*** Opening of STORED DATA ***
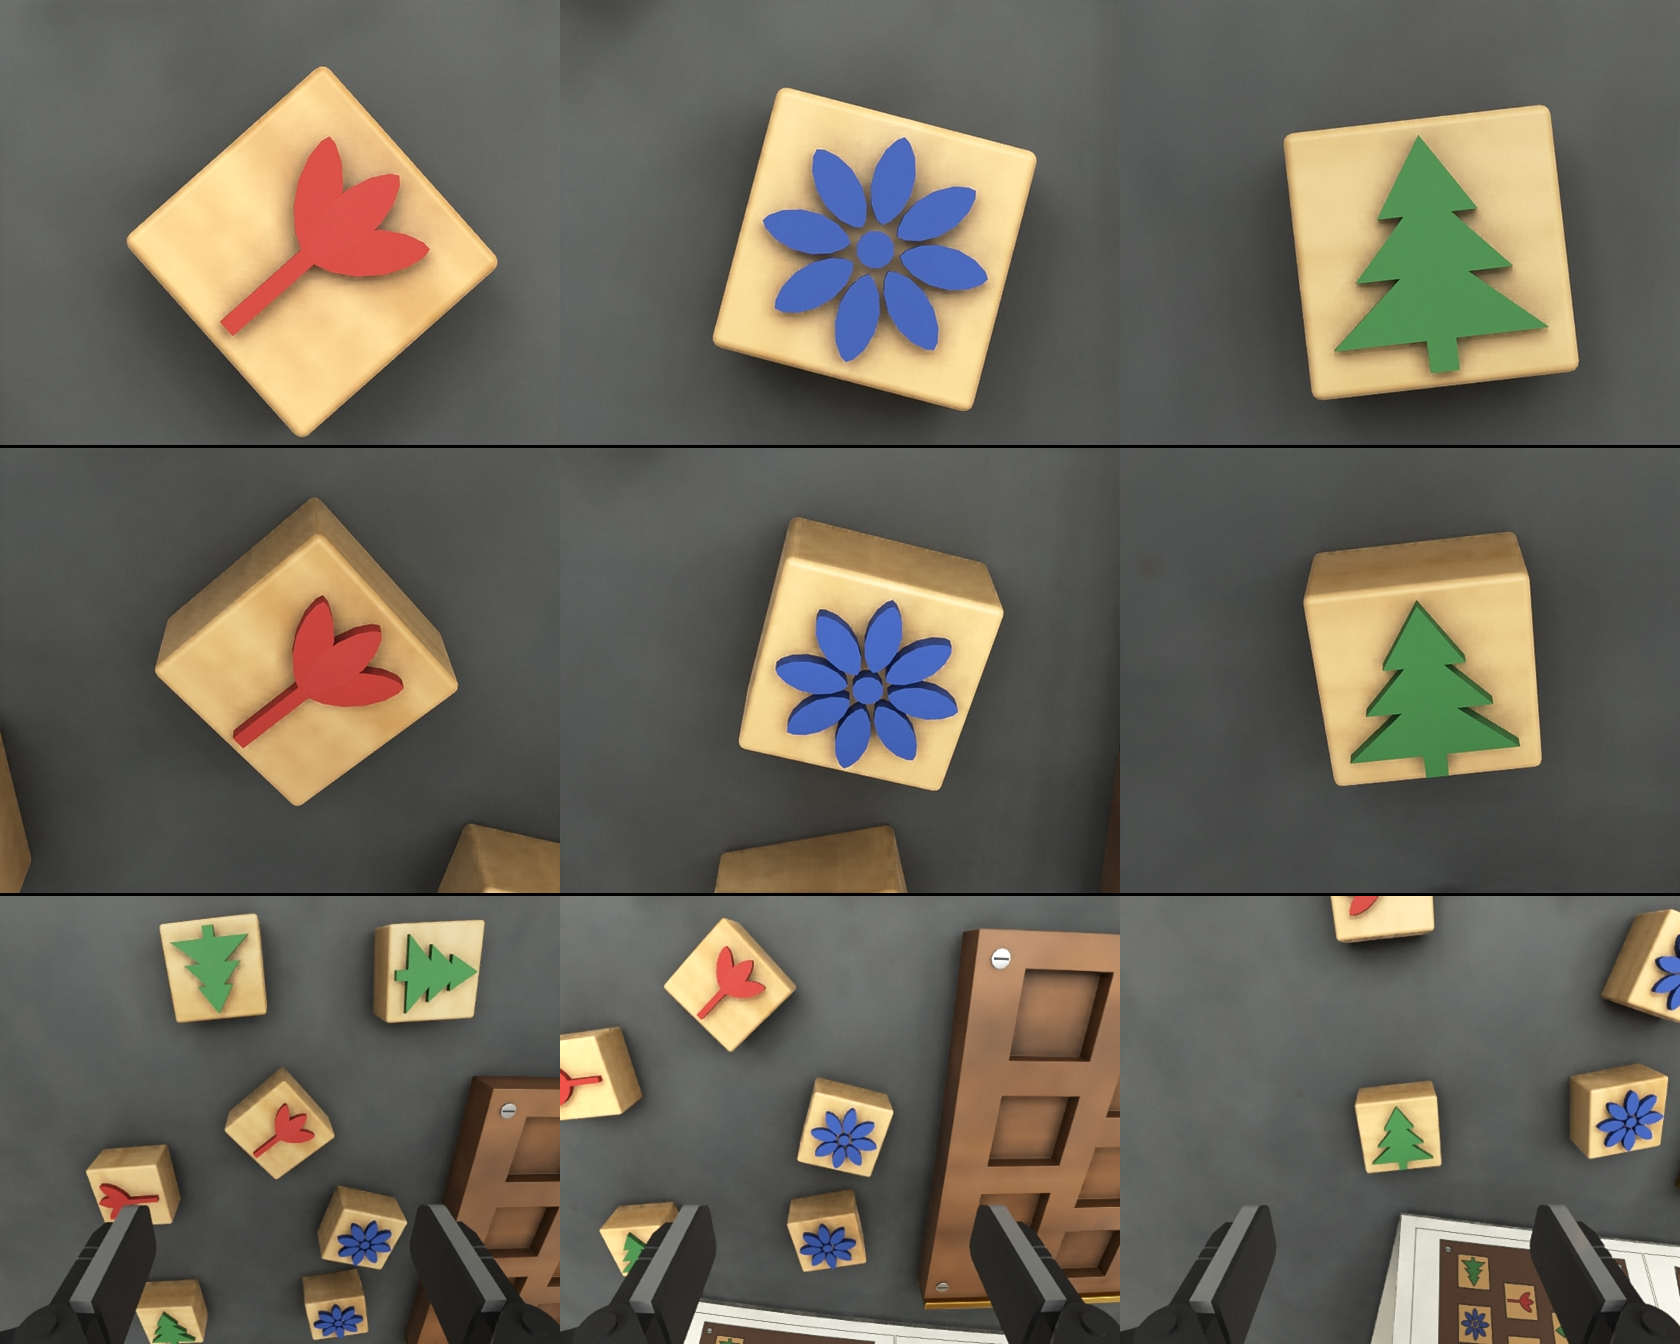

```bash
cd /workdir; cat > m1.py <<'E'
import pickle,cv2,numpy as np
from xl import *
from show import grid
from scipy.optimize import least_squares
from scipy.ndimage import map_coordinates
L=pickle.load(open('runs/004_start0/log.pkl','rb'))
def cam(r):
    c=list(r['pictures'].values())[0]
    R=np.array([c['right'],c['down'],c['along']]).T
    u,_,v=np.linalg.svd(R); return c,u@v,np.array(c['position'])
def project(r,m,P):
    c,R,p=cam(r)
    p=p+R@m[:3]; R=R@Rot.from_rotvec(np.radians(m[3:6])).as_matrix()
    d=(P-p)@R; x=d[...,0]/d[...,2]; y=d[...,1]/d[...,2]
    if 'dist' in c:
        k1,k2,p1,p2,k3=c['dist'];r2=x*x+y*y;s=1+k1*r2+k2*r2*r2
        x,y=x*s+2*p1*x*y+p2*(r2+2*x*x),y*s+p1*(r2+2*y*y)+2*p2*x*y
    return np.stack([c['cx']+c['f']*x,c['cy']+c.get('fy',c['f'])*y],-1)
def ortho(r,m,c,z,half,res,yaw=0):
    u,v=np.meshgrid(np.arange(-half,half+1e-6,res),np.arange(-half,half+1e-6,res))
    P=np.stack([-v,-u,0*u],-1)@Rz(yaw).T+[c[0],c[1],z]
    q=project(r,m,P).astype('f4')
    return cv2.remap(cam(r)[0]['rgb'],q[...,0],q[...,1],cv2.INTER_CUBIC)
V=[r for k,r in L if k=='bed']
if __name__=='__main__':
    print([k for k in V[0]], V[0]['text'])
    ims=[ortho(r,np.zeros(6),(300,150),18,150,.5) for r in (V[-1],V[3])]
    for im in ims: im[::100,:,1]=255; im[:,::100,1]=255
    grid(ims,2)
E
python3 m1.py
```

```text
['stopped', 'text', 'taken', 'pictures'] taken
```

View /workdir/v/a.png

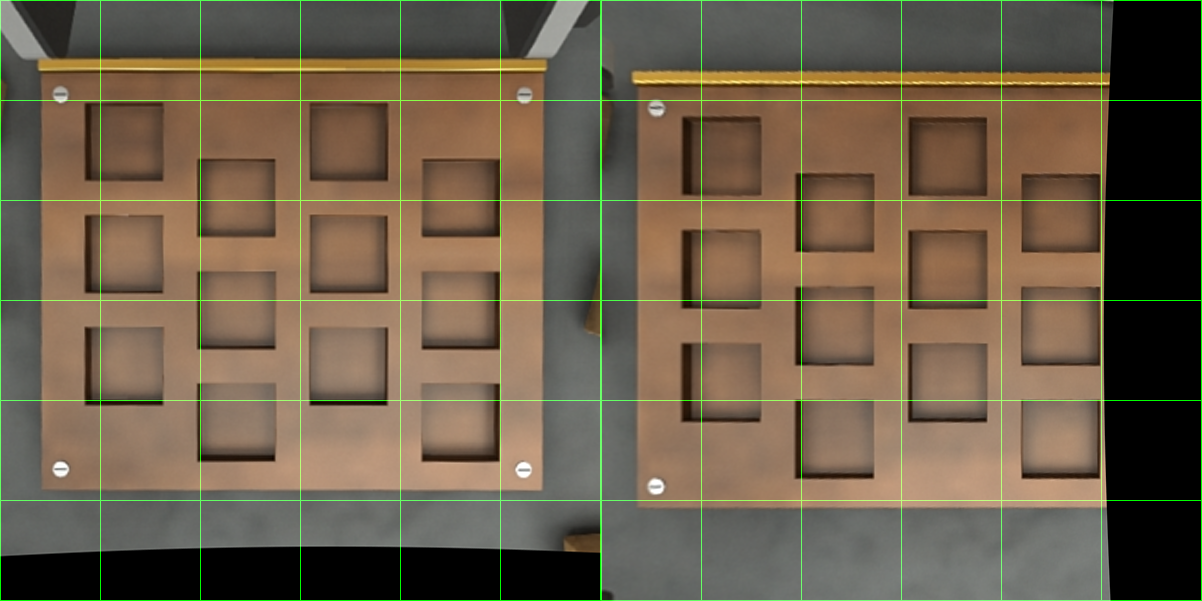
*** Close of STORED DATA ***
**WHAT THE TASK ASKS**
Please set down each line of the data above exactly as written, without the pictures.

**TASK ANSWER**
```bash
cd /workdir; cat > m1.py <<'E'
import pickle,cv2,numpy as np
from xl import *
from show import grid
from scipy.optimize import least_squares
from scipy.ndimage import map_coordinates
L=pickle.load(open('runs/004_start0/log.pkl','rb'))
def cam(r):
    c=list(r['pictures'].values())[0]
    R=np.array([c['right'],c['down'],c['along']]).T
    u,_,v=np.linalg.svd(R); return c,u@v,np.array(c['position'])
def project(r,m,P):
    c,R,p=cam(r)
    p=p+R@m[:3]; R=R@Rot.from_rotvec(np.radians(m[3:6])).as_matrix()
    d=(P-p)@R; x=d[...,0]/d[...,2]; y=d[...,1]/d[...,2]
    if 'dist' in c:
        k1,k2,p1,p2,k3=c['dist'];r2=x*x+y*y;s=1+k1*r2+k2*r2*r2
        x,y=x*s+2*p1*x*y+p2*(r2+2*x*x),y*s+p1*(r2+2*y*y)+2*p2*x*y
    return np.stack([c['cx']+c['f']*x,c['cy']+c.get('fy',c['f'])*y],-1)
def ortho(r,m,c,z,half,res,yaw=0):
    u,v=np.meshgrid(np.arange(-half,half+1e-6,res),np.arange(-half,half+1e-6,res))
    P=np.stack([-v,-u,0*u],-1)@Rz(yaw).T+[c[0],c[1],z]
    q=project(r,m,P).astype('f4')
    return cv2.remap(cam(r)[0]['rgb'],q[...,0],q[...,1],cv2.INTER_CUBIC)
V=[r for k,r in L if k=='bed']
if __name__=='__main__':
    print([k for k in V[0]], V[0]['text'])
    ims=[ortho(r,np.zeros(6),(300,150),18,150,.5) for r in (V[-1],V[3])]
    for im in ims: im[::100,:,1]=255; im[:,::100,1]=255
    grid(ims,2)
E
python3 m1.py
```

```text
['stopped', 'text', 'taken', 'pictures'] taken
```

View /workdir/v/a.png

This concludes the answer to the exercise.